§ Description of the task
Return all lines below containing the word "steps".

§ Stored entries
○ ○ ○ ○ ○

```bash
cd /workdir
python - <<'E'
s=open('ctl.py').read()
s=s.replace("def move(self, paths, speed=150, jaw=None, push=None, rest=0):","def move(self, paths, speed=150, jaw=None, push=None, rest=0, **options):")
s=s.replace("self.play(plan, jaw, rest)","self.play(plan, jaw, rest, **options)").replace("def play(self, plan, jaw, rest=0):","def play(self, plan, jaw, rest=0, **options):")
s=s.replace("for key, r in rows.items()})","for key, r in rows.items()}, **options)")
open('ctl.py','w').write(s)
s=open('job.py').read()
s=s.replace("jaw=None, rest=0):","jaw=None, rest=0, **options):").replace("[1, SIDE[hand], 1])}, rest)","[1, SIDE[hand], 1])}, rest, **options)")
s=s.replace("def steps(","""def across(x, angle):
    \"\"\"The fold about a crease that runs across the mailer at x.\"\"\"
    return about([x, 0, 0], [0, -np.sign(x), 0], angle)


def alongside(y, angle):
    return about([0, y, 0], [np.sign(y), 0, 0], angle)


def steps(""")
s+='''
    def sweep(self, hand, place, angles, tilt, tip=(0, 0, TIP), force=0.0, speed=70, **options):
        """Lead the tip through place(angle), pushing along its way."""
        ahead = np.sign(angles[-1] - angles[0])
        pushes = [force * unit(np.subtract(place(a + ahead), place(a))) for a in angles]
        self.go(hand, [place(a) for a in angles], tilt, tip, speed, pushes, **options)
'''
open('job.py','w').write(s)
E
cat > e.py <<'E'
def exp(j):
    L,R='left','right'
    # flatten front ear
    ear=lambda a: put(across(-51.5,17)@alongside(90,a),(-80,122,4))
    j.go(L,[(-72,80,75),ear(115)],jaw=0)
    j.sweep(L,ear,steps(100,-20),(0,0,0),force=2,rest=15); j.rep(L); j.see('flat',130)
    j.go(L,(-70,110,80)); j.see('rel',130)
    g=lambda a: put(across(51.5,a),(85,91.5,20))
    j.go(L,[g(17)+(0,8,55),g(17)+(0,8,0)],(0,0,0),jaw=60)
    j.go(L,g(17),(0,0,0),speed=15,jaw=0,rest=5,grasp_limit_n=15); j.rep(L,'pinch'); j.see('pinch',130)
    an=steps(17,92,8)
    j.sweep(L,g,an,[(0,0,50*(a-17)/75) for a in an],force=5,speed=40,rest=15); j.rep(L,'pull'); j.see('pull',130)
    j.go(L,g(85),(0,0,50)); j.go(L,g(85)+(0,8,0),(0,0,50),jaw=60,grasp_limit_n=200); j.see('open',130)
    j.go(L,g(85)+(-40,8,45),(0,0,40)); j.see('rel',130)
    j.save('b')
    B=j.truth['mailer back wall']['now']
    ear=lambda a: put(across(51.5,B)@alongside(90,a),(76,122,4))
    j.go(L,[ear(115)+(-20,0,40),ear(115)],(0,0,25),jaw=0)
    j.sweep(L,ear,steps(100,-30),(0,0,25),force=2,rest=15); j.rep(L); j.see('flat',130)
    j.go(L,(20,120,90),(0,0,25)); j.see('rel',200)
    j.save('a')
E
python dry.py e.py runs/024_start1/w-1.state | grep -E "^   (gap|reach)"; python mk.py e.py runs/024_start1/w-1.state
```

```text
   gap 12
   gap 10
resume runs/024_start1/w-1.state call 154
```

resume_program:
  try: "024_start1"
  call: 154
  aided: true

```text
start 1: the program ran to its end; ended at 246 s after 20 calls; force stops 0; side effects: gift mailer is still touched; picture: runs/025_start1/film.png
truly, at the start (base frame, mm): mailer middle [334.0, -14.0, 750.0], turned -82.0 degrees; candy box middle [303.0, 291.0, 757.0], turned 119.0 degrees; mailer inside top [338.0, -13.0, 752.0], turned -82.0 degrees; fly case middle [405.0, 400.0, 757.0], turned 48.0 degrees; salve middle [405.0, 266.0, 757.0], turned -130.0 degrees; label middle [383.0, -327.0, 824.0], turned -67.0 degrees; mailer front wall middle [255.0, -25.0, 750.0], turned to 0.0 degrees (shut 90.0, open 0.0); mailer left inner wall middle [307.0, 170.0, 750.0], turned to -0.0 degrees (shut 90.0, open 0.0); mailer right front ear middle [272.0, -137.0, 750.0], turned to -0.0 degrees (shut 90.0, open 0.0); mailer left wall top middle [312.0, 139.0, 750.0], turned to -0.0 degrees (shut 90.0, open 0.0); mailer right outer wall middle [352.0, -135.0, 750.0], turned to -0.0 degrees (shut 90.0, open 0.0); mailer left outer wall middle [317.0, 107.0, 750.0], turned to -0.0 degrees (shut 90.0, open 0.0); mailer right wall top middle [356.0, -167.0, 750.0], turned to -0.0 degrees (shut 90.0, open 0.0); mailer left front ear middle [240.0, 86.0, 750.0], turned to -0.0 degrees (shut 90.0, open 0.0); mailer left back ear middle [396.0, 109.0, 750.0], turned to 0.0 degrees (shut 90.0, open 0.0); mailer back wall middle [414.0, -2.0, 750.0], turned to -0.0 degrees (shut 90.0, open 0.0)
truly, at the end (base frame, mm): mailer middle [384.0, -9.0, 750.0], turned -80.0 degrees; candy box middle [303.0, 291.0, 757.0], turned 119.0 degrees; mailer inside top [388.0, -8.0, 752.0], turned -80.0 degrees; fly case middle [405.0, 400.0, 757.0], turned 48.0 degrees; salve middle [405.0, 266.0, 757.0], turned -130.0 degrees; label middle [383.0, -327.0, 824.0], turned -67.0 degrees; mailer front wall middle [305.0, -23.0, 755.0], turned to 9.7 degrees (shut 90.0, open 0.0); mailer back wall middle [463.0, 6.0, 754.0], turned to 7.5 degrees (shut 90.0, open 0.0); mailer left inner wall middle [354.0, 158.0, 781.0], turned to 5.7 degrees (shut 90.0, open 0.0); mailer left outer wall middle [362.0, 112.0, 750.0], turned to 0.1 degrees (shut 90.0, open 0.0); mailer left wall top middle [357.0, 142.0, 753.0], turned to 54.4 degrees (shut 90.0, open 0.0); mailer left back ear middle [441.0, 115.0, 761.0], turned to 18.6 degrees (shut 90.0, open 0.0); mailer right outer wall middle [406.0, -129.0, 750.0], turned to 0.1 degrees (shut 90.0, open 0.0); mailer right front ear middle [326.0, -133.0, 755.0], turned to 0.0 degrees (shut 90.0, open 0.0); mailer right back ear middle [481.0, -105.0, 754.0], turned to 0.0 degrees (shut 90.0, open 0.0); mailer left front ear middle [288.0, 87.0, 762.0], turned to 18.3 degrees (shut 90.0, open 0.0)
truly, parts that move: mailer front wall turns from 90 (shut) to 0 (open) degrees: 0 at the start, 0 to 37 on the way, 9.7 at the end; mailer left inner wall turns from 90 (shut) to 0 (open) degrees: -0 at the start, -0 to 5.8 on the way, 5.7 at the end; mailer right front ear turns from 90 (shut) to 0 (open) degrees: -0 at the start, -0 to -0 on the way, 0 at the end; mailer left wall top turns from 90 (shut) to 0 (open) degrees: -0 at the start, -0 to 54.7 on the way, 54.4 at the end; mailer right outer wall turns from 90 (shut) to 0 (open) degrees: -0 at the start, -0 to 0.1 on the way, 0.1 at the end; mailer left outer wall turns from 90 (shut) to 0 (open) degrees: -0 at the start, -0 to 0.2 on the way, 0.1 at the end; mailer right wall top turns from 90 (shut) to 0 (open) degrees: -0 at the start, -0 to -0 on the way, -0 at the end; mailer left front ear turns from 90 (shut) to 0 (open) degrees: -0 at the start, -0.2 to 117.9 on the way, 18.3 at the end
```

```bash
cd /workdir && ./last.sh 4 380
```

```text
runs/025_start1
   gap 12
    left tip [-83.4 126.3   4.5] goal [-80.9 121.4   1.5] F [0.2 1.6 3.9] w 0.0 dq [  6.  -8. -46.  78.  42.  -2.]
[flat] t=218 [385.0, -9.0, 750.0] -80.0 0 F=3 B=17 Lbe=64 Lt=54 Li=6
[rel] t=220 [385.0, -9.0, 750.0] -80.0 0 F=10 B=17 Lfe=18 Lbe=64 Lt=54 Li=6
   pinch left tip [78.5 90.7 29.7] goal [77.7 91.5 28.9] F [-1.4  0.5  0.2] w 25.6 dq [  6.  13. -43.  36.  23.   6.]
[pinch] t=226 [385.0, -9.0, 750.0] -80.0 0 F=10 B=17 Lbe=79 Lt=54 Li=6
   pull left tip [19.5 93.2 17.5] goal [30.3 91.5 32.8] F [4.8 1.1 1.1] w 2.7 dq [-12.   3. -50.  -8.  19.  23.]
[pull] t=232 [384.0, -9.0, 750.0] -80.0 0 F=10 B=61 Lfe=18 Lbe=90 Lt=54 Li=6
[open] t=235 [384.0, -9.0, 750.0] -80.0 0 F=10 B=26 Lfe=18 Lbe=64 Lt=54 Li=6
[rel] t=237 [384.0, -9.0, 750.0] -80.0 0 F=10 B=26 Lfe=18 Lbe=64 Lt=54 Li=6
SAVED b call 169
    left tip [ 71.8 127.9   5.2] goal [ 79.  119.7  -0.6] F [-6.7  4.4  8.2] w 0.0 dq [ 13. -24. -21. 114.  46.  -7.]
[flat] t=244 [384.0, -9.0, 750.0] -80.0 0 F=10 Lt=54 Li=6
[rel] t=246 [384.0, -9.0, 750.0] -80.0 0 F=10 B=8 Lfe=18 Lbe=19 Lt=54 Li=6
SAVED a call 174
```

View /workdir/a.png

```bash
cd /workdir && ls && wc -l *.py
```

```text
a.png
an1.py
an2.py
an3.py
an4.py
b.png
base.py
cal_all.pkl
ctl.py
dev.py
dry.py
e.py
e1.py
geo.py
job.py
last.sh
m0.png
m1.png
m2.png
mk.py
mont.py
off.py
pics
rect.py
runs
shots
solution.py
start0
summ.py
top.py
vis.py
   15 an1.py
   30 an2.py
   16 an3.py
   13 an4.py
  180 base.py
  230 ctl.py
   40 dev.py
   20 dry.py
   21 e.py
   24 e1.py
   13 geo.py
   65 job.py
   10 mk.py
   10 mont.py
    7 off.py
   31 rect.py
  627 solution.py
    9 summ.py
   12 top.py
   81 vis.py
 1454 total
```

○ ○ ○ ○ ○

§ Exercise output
s=s.replace("def steps(","""def across(x, angle):
def steps(""")
    j.sweep(L,ear,steps(100,-20),(0,0,0),force=2,rest=15); j.rep(L); j.see('flat',130)
    an=steps(17,92,8)
    j.sweep(L,ear,steps(100,-30),(0,0,25),force=2,rest=15); j.rep(L); j.see('flat',130)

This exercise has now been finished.